En plus du coaching quotidien, l’IA peut-elle aider à détecter les jeunes talents?

Oui, des milliers de jeunes cyclistes publient aujourd’hui les données de leurs entraînements sur la plateforme en ligne Strava ou Zwift. L’IA peut calculer à partir de ces données si quelqu’un a le potentiel de devenir un bon sprinter ou un bon grimpeur. Elle se base également sur de nombreux paramètres différents: ce coureur est né en altitude, ce coureur s’entraîne de manière intensive depuis l’âge de 16 ans. Ou inversement: ce coureur s’entraîne encore peu, dans des zones de fréquence cardiaque basse, car ce sont souvent ceux-là qui sont les plus grands joyaux cachés. On peut examiner tout cela manuellement, mais avec l’IA, il est possible d’ouvrir la fenêtre plus rapidement et plus largement, afin de découvrir des talents issus de pays où le cyclisme n’est pas un sport traditionnel, par exemple. Avec cette nuance que l’IA ne peut pas dire si un coureur a une bonne mentalité, s’il est réceptif aux commentaires, s’il aime s’entraîner ou non… C’est important aussi.

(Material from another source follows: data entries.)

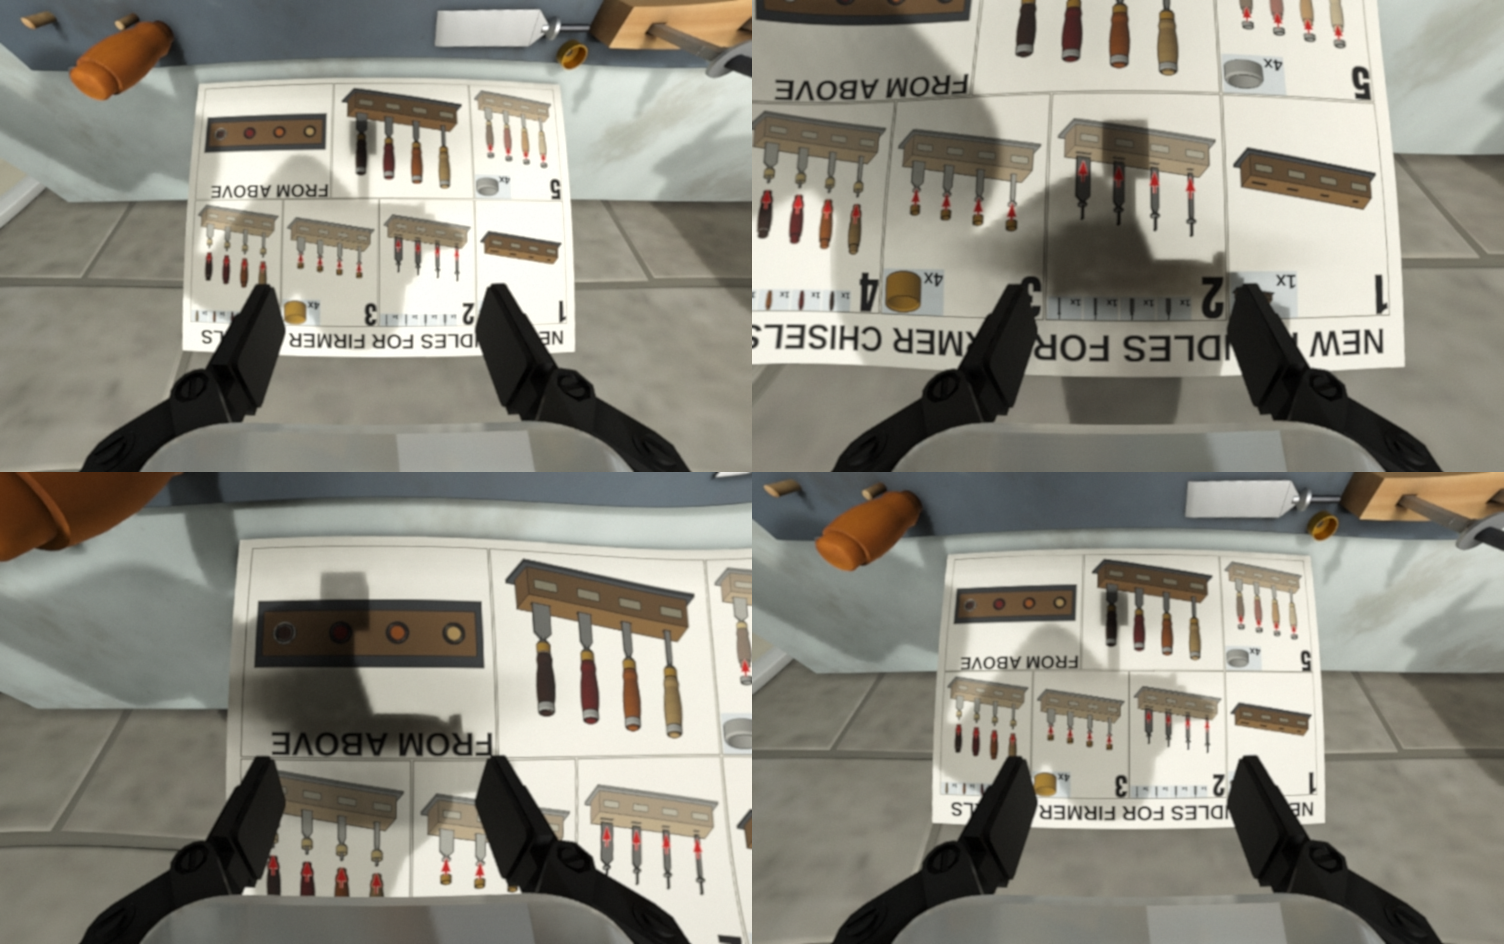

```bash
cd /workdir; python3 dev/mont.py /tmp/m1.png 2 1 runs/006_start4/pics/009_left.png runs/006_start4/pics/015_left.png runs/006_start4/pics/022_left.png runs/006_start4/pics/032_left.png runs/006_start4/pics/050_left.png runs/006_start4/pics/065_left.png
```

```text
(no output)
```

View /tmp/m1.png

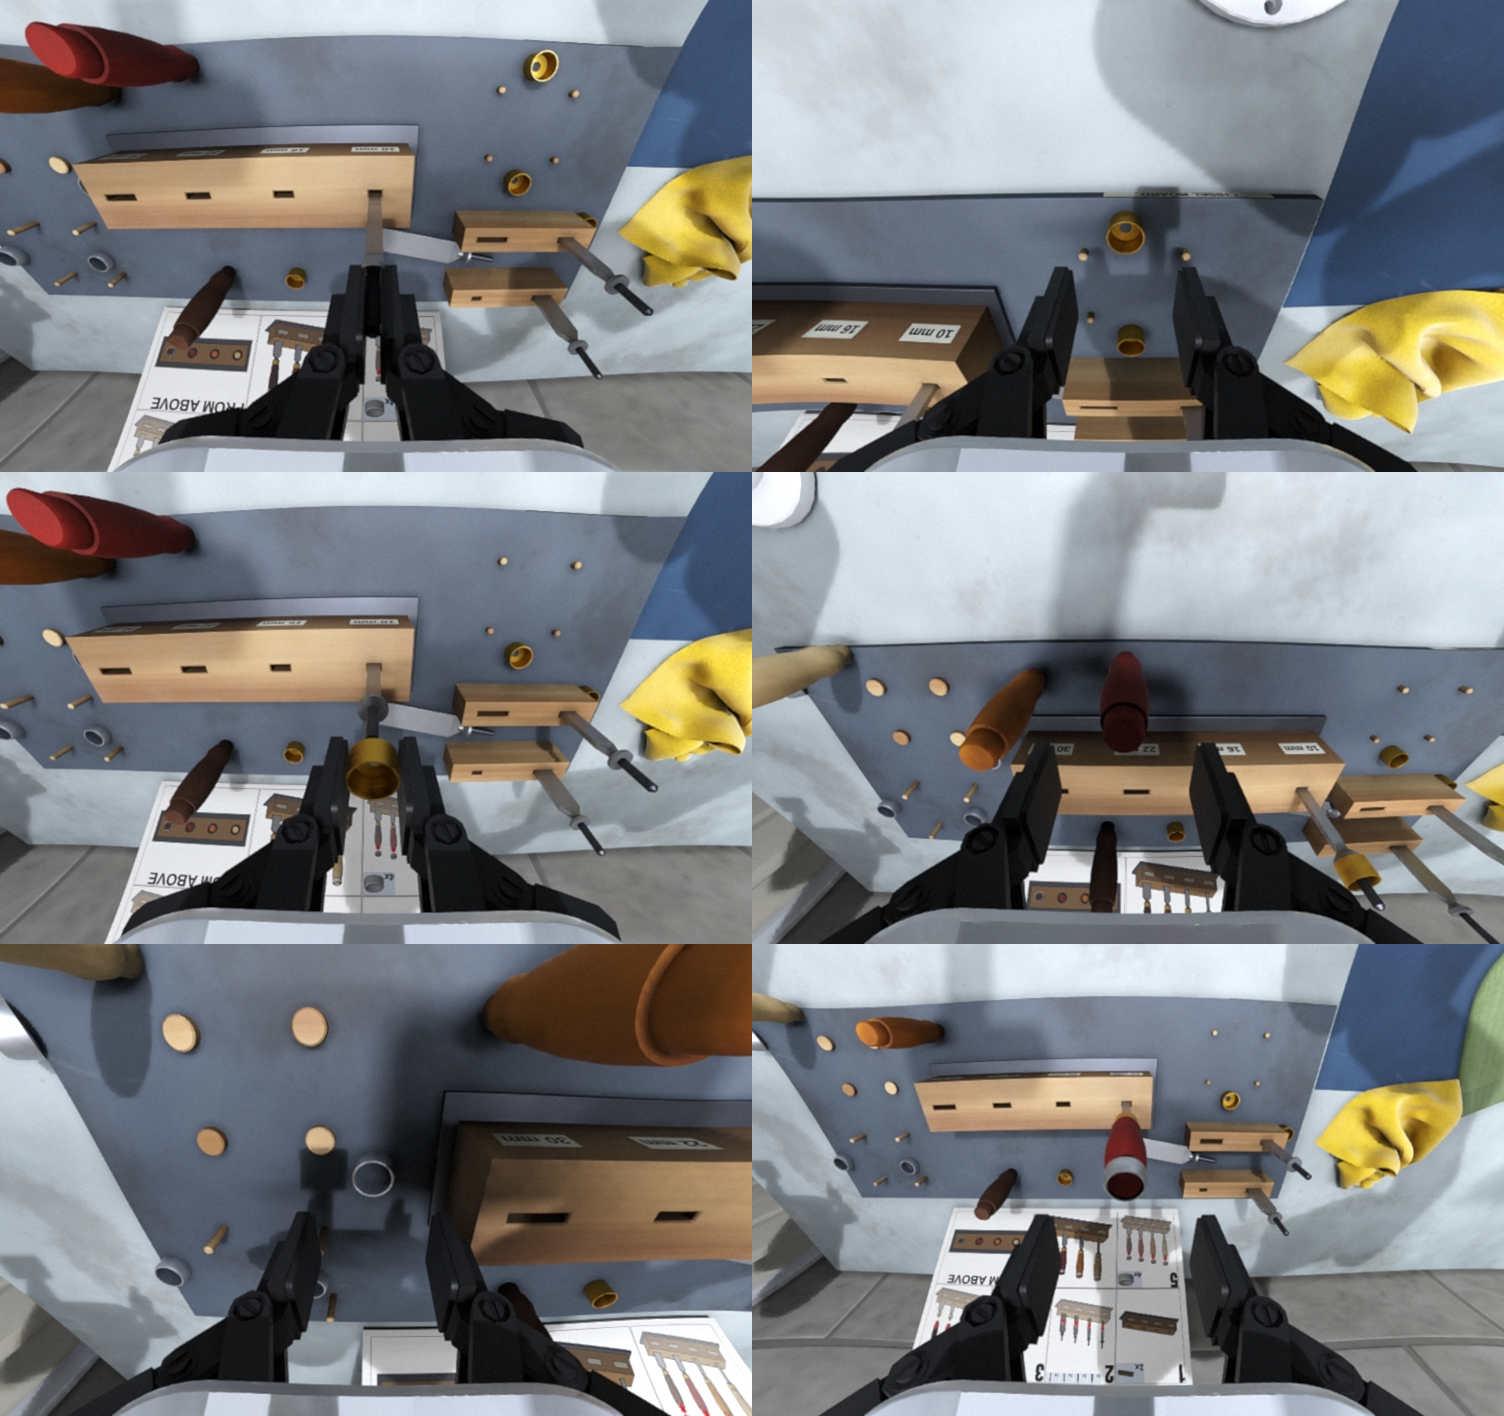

Selon l’équipe UAE Team Emirates, son système Anna a simulé des étapes du Tour avec des coureurs en 3D et avec les puissances pédalées par Tadej Pogacar. Ils auraient ainsi acquis de nombreuses «nouvelles connaissances» sur le parcours de la course. Ils auraient également demandé à Anna comment gagner Milan-Sanremo. Est-ce réaliste?

Il est beaucoup plus difficile d’estimer la meilleure stratégie de course que d’interpréter une performance purement physique par le biais de l’IA. Par exemple, comment simuler qui attaquera à quel moment? Ce n’est pas toujours le plus fort qui gagne, mais parfois le plus intelligent, en fonction de sa connaissance du parcours. Il n’est pas facile d’intégrer cela dans un modèle d’IA. Mais il est possible de calculer la façon la plus rapide de gravir une pente comme le Poggio. Ou même en temps réel pendant la course: combien d’avance on peut donner à un groupe d’échappés sur la base des profils physiques des coureurs de ce groupe et du parcours.